I don't think any of the punditocracy really understands what's happened to the Republican party, and I don't think they've really got an understanding of the fatal flaws of the Romney campaign.

The problem with the former is, quite simply, the Teabaggers.

First of all, right out of the gate, no, I won't call them "the Tea Party." The reason is simple: Despite what they now try to tell us, "Teabaggers" isn't a crude pejorative applied to them by us nasty liberals. It's the term with which they first labeled themselves, and "Teabagging" their term for their political activities, selected, embraced, and publicized by them, none of them knowing it was already a term of crude sexual slang for an act with which they'd be loath to be identified. Going off half-cocked, without research or due diligence hung a name around their necks that is anathema to them, and that carelessness, that mental laziness, is too entirely emblematic of their movement as a whole for me to overlook. Teabaggers they began as, Teabaggers they coined themselves and, as long as they and I both exist, Teabaggers, in my discussions, they will remain.

You'll hear a lot from Teabaggers that they're a spontaneous grass-roots movement, individuals fed up with government over-reach who have stood up to be counted. It's a lie. They were a political-theater group created by big insurance companies to militate in any way possible against reforming our country's health-care system, which has been 28th in the world in terms of patient care, but a license to print money for insurance and pharmaceutical companies. Their success in gathering publicity made them look to the powers behind the Republican party like the solution to their new problem.

Their new problem was simply this: Lots more democrats were voting, and lots of independents, disgusted by the incredibly destructive behavior of the GOP-controlled government that had led to economic catastrophe in 2008, were voting, and voting for Democrats. The Republican party has long prided itself on its "Big Tent" philosophy, gathering together diverse strands of conservatives with different primary concerns -- abortion, social issues, international relations, economic, fiscal and monetary policies -- casting about for new warm bodies to bring into their Big Tent to try to get ahead again in their numbers race with Democrats, reached out to the vast and active pool of toxic right-wing crazies.

These, make no mistake, are the spiritual brothers of Timothy McVeigh and Terry Nichols.

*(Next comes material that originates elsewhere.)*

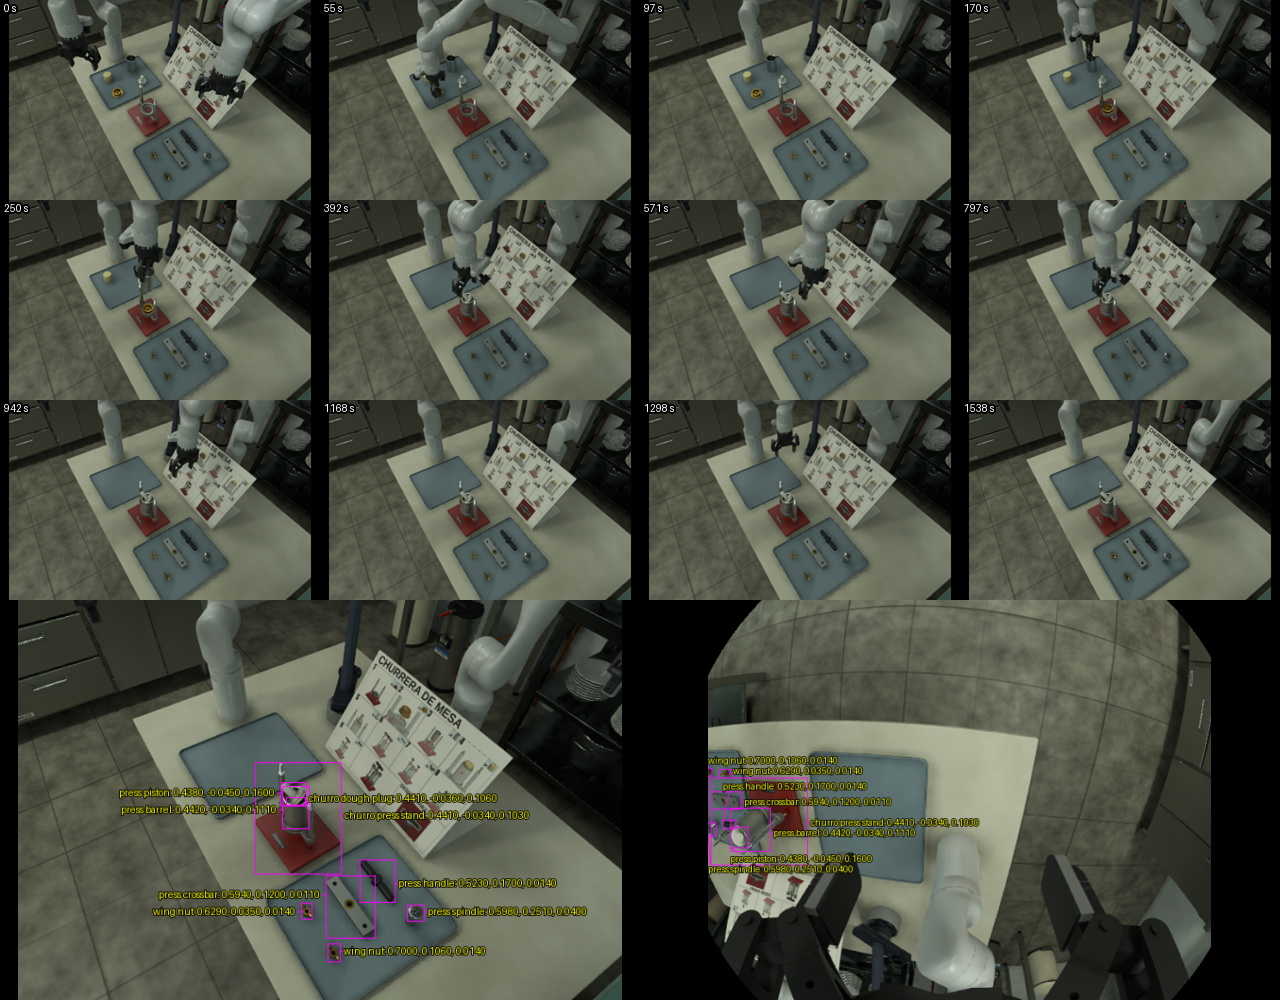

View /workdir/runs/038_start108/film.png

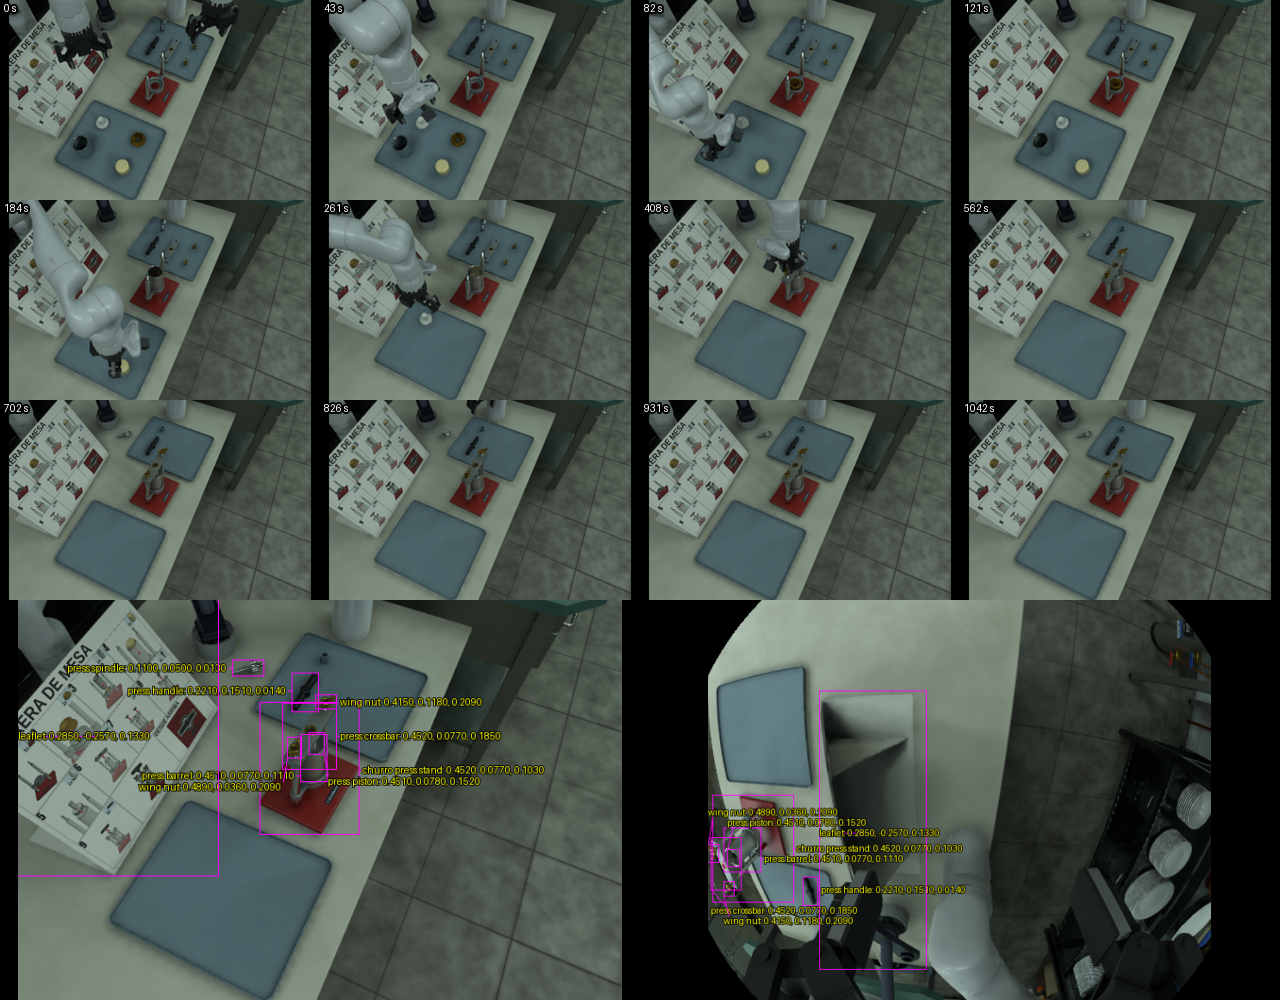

They believe that the United States Government is an occupying power, taking rightful supremacy away from "real" Americans, and by "real," they mean "white and Christian." They aren't a real natural fit with true patriots like John McCain, or even George W. Bush, who, for all his mental sloth, incurious attitude and simplistic policies, at least truly believed and believes in America. But, given a ballot with a "D" and an "R" on it, they're going to put their Check Mark beside the "R," so, in the far-too-limited vision of the Republican party leaders, these simple-minded, single-minded crazies seemed like perfectly acceptable foot-soldiers. Make them welcome in the party, encourage them to take part, and they will add to the votes for Republican candidates.

The problem, of course, with courting the racists, the anarchists, the "low information" libertarians (that is, those who don't understand that their taxes pay for roads and schools and police and fire departments, weather reporting and safe food and water and a communications infrastructure and so infinitely much more) -- in short, in courting the crazies -- is that they're crazy, and crazy can't be controlled. They swept in and overwhelmed much of the Republican party (Much like, in the early 1980s, followers of the Baghwan Shree Rajneesh gathered in the town of Antelope, Oregon, and took over the government, briefly renaming the town Rajneeshpuran) and created a situation where the only way to be nominated by the GOP to run for any position was to either be, or pretend to be, as crazy as they were. This can win nominations from a party dominated by lunatics, but it can't win elections.

The 2010 bellweathers should have been a warning to the GOP: Christine O'Donnell, who seriously thinks there are secret US Government labs where there are mice with fully-functioning human brains, and Sharon Angle, who was outraged that the press would ask her questions she hadn't fed them in advance, and suggested that a duly-elected congress that didn't toe a line drawn by a small-but-vocal minority would face "Second Amendment remedies" both fell in their elections. But enough Republicans won to blind the party to their peril -- and enough to alert the Democratic voters of the same.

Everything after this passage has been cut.